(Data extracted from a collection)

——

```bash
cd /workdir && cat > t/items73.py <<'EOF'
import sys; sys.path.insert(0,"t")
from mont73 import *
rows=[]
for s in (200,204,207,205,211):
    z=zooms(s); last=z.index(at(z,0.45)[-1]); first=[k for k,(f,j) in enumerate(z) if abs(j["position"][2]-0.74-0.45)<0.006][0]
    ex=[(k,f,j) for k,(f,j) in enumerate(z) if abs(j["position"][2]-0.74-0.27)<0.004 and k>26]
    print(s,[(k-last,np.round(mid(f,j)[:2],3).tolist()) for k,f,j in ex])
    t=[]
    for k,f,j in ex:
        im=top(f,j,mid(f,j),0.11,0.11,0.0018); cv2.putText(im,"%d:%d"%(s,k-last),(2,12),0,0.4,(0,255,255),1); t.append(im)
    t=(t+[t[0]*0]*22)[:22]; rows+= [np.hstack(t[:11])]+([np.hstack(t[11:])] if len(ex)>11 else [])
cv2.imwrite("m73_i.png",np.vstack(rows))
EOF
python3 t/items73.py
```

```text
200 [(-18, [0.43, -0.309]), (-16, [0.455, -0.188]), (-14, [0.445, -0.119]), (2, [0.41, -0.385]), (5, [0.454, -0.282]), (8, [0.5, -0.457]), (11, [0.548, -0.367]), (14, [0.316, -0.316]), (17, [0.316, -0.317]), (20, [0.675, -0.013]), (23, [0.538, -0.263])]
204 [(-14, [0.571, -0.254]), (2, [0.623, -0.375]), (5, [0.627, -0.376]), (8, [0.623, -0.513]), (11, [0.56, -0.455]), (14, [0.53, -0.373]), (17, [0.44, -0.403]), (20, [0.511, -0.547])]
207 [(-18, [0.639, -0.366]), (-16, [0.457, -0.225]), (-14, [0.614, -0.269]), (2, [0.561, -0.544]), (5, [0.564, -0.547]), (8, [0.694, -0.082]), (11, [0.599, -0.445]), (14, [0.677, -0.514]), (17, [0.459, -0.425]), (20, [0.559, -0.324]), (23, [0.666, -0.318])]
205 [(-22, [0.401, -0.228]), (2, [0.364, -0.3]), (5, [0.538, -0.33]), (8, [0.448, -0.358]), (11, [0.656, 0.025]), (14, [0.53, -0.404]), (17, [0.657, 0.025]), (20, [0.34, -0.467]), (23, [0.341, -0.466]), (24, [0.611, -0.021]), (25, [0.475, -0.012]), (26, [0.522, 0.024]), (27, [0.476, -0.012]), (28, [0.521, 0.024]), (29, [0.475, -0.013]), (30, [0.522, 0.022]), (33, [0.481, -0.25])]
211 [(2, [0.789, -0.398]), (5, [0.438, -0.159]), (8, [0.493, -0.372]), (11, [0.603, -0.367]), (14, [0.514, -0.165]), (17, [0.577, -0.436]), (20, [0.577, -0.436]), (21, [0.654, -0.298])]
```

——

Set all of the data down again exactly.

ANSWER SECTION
```bash
cd /workdir && cat > t/items73.py <<'EOF'
import sys; sys.path.insert(0,"t")
from mont73 import *
rows=[]
for s in (200,204,207,205,211):
    z=zooms(s); last=z.index(at(z,0.45)[-1]); first=[k for k,(f,j) in enumerate(z) if abs(j["position"][2]-0.74-0.45)<0.006][0]
    ex=[(k,f,j) for k,(f,j) in enumerate(z) if abs(j["position"][2]-0.74-0.27)<0.004 and k>26]
    print(s,[(k-last,np.round(mid(f,j)[:2],3).tolist()) for k,f,j in ex])
    t=[]
    for k,f,j in ex:
        im=top(f,j,mid(f,j),0.11,0.11,0.0018); cv2.putText(im,"%d:%d"%(s,k-last),(2,12),0,0.4,(0,255,255),1); t.append(im)
    t=(t+[t[0]*0]*22)[:22]; rows+= [np.hstack(t[:11])]+([np.hstack(t[11:])] if len(ex)>11 else [])
cv2.imwrite("m73_i.png",np.vstack(rows))
EOF
python3 t/items73.py
```

```text
200 [(-18, [0.43, -0.309]), (-16, [0.455, -0.188]), (-14, [0.445, -0.119]), (2, [0.41, -0.385]), (5, [0.454, -0.282]), (8, [0.5, -0.457]), (11, [0.548, -0.367]), (14, [0.316, -0.316]), (17, [0.316, -0.317]), (20, [0.675, -0.013]), (23, [0.538, -0.263])]
204 [(-14, [0.571, -0.254]), (2, [0.623, -0.375]), (5, [0.627, -0.376]), (8, [0.623, -0.513]), (11, [0.56, -0.455]), (14, [0.53, -0.373]), (17, [0.44, -0.403]), (20, [0.511, -0.547])]
207 [(-18, [0.639, -0.366]), (-16, [0.457, -0.225]), (-14, [0.614, -0.269]), (2, [0.561, -0.544]), (5, [0.564, -0.547]), (8, [0.694, -0.082]), (11, [0.599, -0.445]), (14, [0.677, -0.514]), (17, [0.459, -0.425]), (20, [0.559, -0.324]), (23, [0.666, -0.318])]
205 [(-22, [0.401, -0.228]), (2, [0.364, -0.3]), (5, [0.538, -0.33]), (8, [0.448, -0.358]), (11, [0.656, 0.025]), (14, [0.53, -0.404]), (17, [0.657, 0.025]), (20, [0.34, -0.467]), (23, [0.341, -0.466]), (24, [0.611, -0.021]), (25, [0.475, -0.012]), (26, [0.522, 0.024]), (27, [0.476, -0.012]), (28, [0.521, 0.024]), (29, [0.475, -0.013]), (30, [0.522, 0.022]), (33, [0.481, -0.25])]
211 [(2, [0.789, -0.398]), (5, [0.438, -0.159]), (8, [0.493, -0.372]), (11, [0.603, -0.367]), (14, [0.514, -0.165]), (17, [0.577, -0.436]), (20, [0.577, -0.436]), (21, [0.654, -0.298])]
```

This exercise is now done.